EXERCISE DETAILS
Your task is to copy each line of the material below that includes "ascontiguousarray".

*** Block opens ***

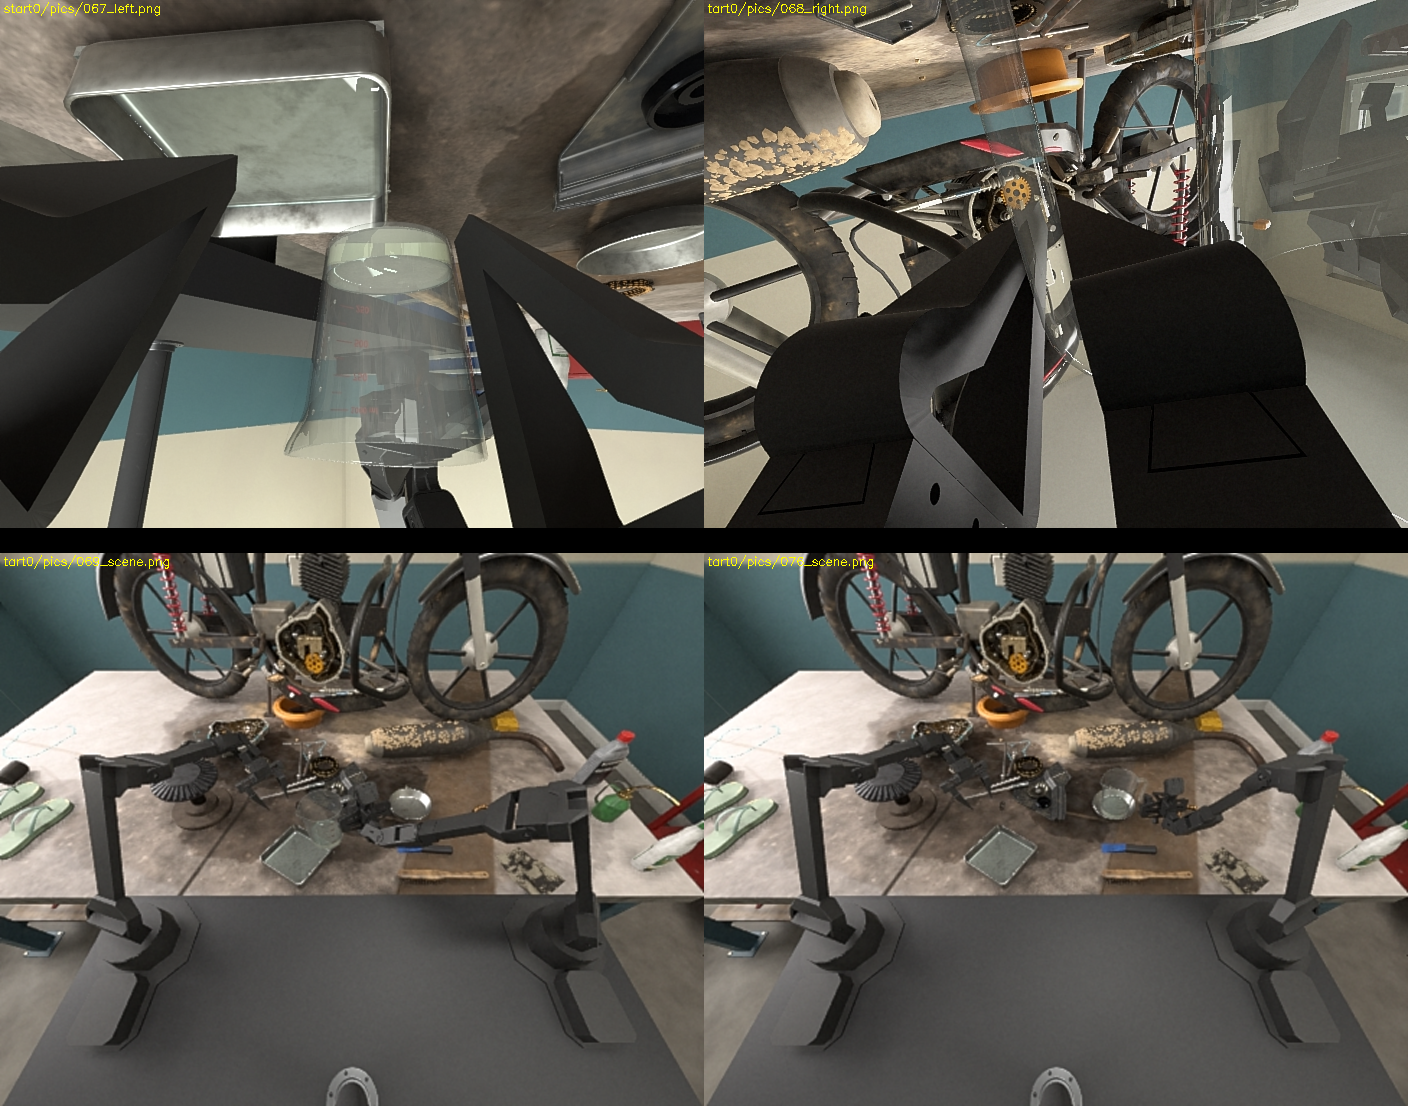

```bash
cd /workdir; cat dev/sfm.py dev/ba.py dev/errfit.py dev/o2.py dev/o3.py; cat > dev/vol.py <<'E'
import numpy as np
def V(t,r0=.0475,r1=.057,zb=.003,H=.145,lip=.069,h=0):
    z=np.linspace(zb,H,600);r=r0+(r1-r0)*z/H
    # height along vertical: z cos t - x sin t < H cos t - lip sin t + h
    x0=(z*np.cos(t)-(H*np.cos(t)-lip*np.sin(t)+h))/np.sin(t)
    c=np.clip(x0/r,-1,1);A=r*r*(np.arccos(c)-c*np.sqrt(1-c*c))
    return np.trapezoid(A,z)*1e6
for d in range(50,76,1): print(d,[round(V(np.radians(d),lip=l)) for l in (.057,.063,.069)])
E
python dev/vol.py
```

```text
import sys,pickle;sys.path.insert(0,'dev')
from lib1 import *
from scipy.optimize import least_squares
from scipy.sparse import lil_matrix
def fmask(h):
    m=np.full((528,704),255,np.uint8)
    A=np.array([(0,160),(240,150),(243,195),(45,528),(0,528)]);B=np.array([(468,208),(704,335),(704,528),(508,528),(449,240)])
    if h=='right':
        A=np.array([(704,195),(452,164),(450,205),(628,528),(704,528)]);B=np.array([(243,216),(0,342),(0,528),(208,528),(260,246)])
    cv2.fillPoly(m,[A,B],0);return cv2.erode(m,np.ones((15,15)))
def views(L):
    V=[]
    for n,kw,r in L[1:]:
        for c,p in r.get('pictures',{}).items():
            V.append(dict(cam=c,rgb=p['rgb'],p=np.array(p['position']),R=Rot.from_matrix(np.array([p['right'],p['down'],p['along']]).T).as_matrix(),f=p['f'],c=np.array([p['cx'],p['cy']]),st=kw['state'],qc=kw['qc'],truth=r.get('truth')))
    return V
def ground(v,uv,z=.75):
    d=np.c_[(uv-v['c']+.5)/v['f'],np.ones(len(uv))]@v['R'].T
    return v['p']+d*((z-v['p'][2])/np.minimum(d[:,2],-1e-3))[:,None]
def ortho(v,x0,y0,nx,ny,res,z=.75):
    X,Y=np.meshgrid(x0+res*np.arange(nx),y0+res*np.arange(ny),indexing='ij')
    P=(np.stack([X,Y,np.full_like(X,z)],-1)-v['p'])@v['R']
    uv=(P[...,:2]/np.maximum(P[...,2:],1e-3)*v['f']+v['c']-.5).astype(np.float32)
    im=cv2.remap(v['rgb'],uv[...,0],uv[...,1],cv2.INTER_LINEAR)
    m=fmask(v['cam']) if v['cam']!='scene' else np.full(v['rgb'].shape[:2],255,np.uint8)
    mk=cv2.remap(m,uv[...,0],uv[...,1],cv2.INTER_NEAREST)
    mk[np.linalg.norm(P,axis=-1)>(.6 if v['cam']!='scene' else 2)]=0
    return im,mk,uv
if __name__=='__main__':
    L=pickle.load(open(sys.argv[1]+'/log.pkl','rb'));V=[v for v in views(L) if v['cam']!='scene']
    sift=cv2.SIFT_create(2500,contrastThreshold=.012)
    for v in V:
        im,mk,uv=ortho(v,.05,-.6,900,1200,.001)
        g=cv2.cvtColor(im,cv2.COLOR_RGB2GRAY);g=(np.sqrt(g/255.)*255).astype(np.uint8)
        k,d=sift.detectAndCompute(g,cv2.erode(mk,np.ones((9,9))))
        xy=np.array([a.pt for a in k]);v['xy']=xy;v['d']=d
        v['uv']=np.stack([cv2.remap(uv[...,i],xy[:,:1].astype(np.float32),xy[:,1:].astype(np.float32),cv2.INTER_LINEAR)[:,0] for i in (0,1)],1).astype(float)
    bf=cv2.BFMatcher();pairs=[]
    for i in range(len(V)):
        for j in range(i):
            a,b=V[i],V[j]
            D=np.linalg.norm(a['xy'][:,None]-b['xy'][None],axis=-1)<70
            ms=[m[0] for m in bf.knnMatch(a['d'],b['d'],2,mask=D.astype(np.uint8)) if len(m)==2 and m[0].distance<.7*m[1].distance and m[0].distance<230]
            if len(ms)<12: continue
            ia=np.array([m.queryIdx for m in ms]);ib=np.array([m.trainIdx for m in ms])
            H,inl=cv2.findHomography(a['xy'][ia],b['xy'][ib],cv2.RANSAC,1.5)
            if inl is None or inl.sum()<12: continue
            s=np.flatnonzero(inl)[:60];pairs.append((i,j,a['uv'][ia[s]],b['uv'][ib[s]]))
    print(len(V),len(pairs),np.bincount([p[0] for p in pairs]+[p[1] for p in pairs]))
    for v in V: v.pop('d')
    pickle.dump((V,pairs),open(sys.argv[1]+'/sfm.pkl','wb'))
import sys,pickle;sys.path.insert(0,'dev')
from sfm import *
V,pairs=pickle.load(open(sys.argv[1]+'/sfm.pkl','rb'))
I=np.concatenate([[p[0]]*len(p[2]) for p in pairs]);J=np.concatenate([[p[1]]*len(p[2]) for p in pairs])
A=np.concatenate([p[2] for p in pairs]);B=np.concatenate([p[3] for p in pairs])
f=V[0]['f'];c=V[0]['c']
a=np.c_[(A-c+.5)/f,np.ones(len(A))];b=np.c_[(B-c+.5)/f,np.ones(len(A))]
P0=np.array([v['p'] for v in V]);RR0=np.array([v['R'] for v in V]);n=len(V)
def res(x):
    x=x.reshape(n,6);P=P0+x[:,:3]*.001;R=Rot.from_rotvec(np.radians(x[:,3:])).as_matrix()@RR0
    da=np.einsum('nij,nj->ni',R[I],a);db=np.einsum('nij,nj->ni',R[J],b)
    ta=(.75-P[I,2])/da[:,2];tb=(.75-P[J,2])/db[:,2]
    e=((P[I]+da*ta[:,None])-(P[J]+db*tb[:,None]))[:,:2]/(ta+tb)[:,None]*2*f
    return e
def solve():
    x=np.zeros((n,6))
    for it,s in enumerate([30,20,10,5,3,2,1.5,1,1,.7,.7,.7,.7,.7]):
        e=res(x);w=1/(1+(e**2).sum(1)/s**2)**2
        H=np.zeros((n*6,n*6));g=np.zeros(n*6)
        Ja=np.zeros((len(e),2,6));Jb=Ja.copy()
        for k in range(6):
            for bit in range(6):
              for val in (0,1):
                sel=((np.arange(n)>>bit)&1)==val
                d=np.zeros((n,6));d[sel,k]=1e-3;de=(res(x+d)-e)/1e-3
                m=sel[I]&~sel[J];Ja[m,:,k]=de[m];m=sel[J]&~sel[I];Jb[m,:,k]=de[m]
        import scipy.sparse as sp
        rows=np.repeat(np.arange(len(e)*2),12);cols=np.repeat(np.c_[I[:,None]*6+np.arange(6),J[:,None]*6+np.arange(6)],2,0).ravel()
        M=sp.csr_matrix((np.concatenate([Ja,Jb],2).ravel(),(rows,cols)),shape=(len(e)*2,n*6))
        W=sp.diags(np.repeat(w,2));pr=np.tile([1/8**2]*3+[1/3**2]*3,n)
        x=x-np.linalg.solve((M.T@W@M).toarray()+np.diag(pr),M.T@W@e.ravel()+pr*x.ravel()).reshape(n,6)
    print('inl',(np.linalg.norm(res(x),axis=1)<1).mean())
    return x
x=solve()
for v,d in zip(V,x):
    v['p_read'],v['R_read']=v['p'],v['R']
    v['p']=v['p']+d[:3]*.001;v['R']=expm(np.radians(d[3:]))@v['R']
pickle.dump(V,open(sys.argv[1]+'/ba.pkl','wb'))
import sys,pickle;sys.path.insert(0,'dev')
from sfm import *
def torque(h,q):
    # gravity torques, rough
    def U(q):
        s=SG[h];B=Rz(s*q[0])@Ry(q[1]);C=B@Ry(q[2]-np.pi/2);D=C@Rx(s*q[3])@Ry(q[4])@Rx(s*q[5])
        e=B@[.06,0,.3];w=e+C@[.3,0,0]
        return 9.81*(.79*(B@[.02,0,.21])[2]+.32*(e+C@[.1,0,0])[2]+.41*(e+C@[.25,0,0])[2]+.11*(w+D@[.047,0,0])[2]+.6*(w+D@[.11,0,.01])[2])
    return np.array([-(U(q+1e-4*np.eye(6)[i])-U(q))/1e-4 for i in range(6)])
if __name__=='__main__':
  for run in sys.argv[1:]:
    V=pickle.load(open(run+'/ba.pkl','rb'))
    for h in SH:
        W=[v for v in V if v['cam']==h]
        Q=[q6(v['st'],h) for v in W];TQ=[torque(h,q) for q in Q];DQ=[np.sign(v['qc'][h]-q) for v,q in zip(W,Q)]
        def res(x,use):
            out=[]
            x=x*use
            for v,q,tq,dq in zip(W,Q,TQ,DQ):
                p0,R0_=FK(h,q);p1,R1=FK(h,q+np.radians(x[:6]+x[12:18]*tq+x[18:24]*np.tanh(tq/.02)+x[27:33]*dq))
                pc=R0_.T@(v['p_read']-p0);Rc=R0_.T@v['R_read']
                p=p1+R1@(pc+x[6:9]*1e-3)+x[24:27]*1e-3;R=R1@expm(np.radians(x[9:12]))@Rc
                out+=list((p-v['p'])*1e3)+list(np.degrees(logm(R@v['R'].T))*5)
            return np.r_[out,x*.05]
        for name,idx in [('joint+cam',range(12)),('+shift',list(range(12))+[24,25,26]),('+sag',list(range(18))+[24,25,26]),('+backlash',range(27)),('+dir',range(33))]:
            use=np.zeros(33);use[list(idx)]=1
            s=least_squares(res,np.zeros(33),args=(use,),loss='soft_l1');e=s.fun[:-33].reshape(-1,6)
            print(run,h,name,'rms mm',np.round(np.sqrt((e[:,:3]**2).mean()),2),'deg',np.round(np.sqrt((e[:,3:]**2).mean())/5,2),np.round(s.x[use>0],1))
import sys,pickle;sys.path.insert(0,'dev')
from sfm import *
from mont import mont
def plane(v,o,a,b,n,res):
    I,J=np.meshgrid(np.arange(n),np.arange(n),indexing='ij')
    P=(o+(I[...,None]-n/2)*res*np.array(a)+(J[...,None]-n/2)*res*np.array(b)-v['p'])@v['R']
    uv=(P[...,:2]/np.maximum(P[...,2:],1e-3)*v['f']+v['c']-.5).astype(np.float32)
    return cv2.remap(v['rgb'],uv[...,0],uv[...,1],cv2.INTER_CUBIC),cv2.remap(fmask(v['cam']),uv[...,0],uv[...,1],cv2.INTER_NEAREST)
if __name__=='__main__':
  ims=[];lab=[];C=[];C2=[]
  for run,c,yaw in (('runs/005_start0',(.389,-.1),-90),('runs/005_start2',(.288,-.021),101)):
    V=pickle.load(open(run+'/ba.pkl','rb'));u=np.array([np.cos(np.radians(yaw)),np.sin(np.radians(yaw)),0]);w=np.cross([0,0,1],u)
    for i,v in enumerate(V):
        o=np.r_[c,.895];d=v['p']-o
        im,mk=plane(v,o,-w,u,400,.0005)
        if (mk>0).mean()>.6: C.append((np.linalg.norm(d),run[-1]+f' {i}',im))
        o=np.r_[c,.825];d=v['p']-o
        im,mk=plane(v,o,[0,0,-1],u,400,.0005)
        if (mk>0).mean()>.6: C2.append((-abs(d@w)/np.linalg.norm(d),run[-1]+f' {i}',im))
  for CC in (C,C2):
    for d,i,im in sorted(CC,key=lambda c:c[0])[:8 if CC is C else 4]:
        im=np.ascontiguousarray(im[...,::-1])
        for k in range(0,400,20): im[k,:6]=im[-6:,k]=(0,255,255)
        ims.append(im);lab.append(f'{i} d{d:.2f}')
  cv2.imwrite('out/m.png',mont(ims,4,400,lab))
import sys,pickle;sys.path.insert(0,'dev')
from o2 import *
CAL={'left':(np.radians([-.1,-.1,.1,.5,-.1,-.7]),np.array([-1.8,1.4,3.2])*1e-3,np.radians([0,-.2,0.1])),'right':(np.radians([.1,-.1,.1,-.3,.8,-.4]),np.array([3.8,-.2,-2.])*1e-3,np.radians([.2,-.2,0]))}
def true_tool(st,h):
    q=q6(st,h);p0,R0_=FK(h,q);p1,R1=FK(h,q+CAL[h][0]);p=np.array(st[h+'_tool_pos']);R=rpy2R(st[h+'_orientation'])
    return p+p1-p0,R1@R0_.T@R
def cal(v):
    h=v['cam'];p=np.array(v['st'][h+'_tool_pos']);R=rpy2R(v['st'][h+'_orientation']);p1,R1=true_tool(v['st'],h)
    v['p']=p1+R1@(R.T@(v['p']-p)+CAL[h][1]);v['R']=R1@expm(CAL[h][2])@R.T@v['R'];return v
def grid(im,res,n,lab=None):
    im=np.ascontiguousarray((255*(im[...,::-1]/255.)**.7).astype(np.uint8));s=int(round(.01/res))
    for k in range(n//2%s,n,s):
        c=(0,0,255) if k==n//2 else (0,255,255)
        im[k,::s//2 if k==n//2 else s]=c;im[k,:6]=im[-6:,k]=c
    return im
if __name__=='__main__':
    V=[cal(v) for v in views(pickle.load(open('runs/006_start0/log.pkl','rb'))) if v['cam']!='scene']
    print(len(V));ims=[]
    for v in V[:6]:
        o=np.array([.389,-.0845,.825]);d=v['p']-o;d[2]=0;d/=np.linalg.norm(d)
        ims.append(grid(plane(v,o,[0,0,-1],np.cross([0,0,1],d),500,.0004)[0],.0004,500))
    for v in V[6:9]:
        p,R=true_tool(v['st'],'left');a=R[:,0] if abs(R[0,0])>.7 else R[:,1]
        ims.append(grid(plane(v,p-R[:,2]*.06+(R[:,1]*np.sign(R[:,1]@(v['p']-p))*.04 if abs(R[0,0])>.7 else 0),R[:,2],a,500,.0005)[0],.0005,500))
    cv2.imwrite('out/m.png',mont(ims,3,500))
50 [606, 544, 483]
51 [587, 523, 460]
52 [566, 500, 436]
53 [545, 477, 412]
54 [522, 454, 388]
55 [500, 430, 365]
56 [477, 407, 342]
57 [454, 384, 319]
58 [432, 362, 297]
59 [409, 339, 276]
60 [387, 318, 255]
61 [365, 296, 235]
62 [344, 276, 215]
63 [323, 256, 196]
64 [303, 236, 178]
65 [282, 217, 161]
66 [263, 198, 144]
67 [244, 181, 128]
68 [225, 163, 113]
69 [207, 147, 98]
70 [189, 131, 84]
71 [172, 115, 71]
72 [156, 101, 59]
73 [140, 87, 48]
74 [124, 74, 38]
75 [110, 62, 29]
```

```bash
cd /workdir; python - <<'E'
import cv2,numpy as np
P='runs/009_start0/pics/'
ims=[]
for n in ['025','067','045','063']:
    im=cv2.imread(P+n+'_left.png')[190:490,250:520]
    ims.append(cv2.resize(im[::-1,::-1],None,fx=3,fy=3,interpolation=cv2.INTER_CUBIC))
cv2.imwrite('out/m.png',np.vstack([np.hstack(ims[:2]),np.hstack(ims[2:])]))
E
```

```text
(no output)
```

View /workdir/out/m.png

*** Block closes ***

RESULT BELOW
        im=np.ascontiguousarray(im[...,::-1])
    im=np.ascontiguousarray((255*(im[...,::-1]/255.)**.7).astype(np.uint8));s=int(round(.01/res))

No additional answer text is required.